The Nameless Castle eBook

Mór Jókai
This eBook from the Gutenberg Project consists of approximately 321 pages of information about The Nameless Castle.

The Nameless Castle eBook

Mór Jókai
This eBook from the Gutenberg Project consists of approximately 321 pages of information about The Nameless Castle.

“All right!” returned the signor.  Then he selected thirty of his companions, who also dismounted, and they started at once to obey the orders of their leader.

The “peasant woman with a red kerchief over her head,” who was standing on the soda-factory hill, called in a low, clear tone to Ludwig: 

“De Fervlans is coming with his troop.”

“Then we must prepare a greeting for him,” responded Vavel.  He ordered his men into their saddles, then sallied forth with them to meet the enemy.

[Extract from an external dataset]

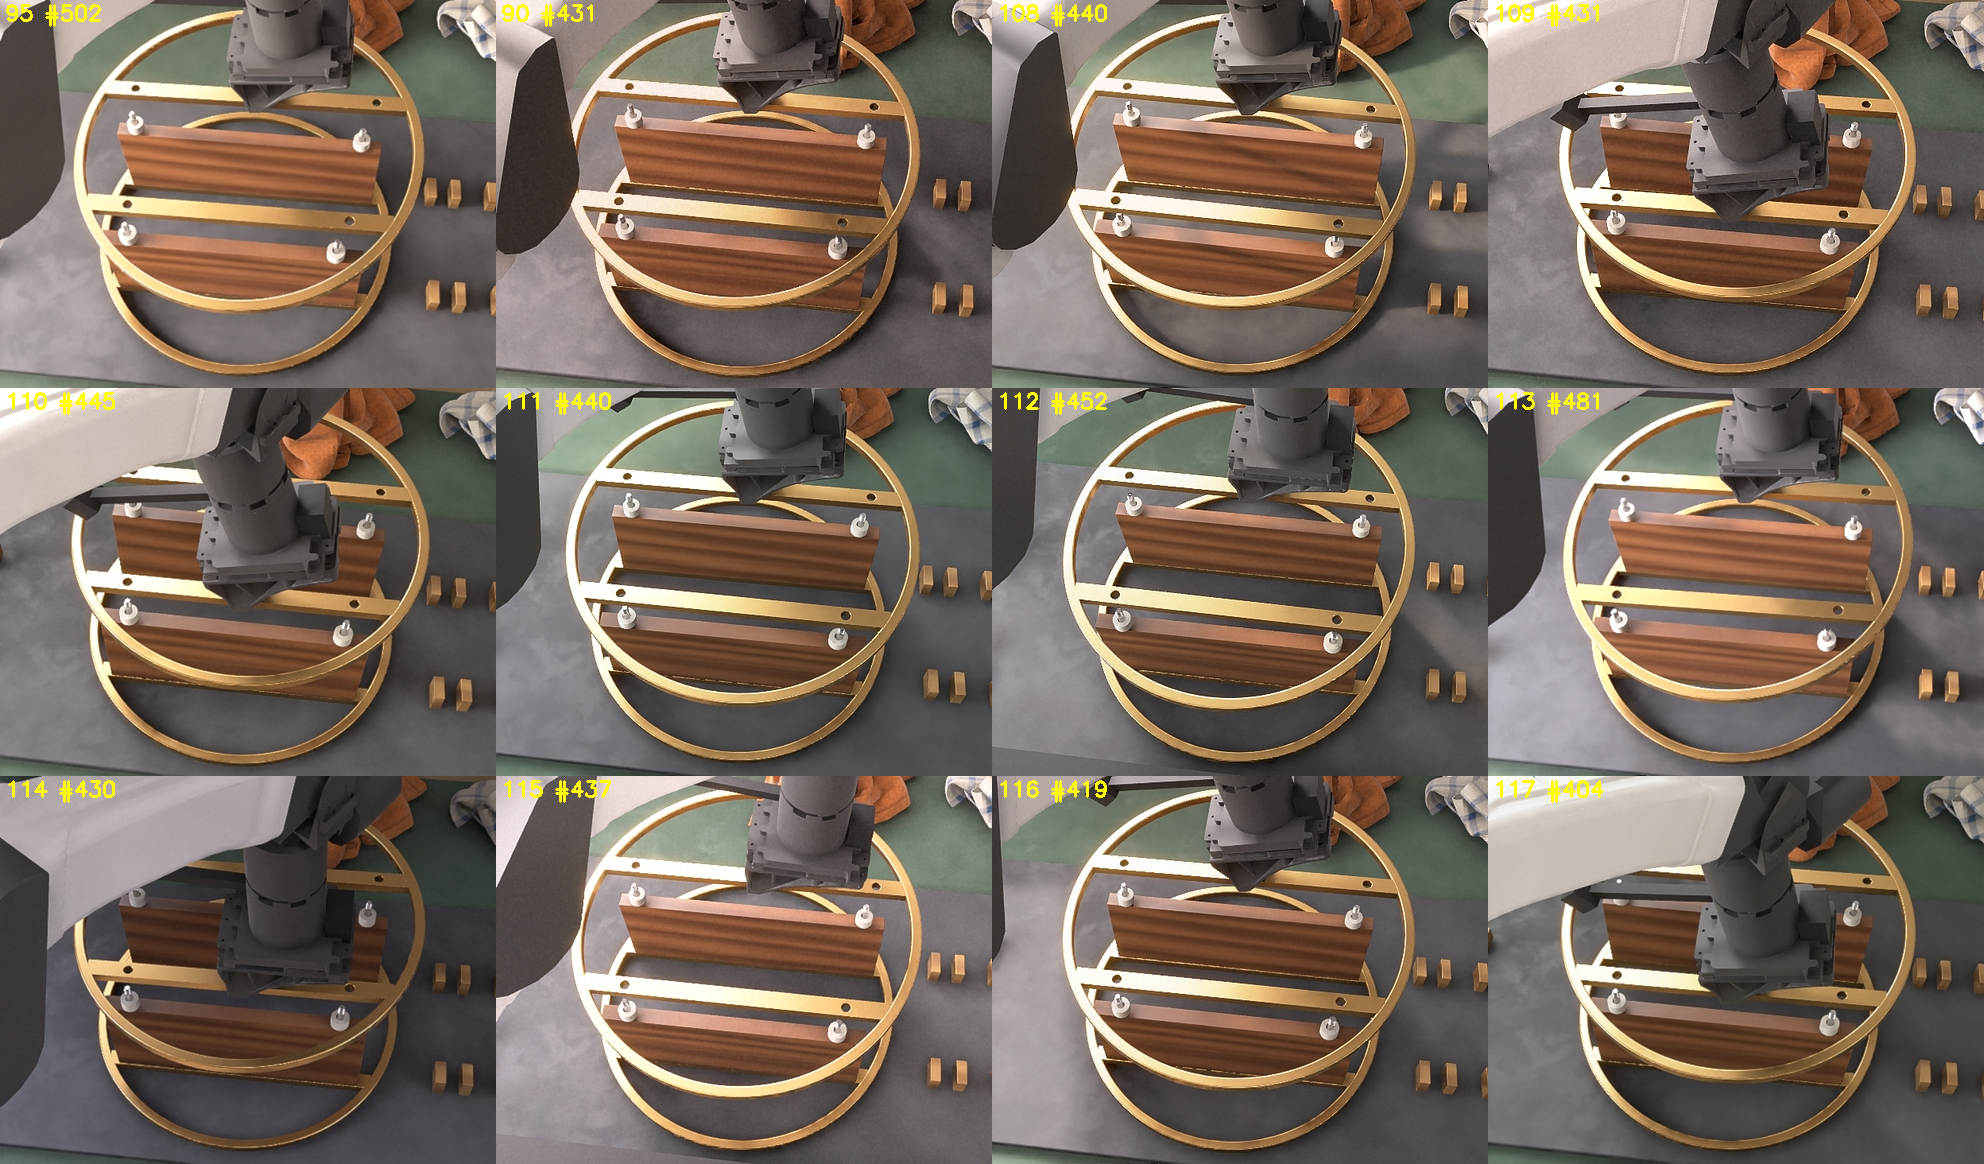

The two bodies of soldiers moving toward each other were very nearly alike in numbers.  Neither seemed to be in a particular hurry to begin an assault.  Suddenly a column of smoke rose from the thicket near the bridge—­it was the signal De Fervlans was waiting for.  He gave orders to halt.  The next instant there was a rattling salute from the demons’ carbines.  The “peasant woman” on the hill covered her face with both hands and shivered.  The messengers of death flew about the head of her lover, but left him unharmed.

Vavel now moved nearer to the attacking foe, and himself made straight for the leader.  One of De Fervlans’s lieutenants, however, a thick-set, sun-browned Sicilian, met the count’s assault.  There was a little sword-play, then Vavel struck his adversary’s blade from his hand with a force that sent it whizzing through the air, and with his left hand thrust the Sicilian, who was reaching for his pistols, from the saddle.

Nor had Vavel’s companions been idle the while.  The first assault was a success for the count’s troop.  De Fervlans now ordered a retreat.  The death-heads looked upon this as a victory, and eagerly pursued the retreating foe.  But the woman on the hill had already perceived that the retreat was but a feint.  She saw the demons crouching among the reeds in the thicket, and guessed their intention.

“Vavel!” she shouted at the top of her voice, “Vavel, take care!  Look to your rear!”

She imagined that her lover would hear her amid the tumult of the fight.

But Vavel had ears and eyes only for what was in front of him.  Nearer and nearer he approached to the trap De Fervlans had laid for him.  He was in it!  The trench was behind him now, and the demons in ambush were preparing to spring upon their prey.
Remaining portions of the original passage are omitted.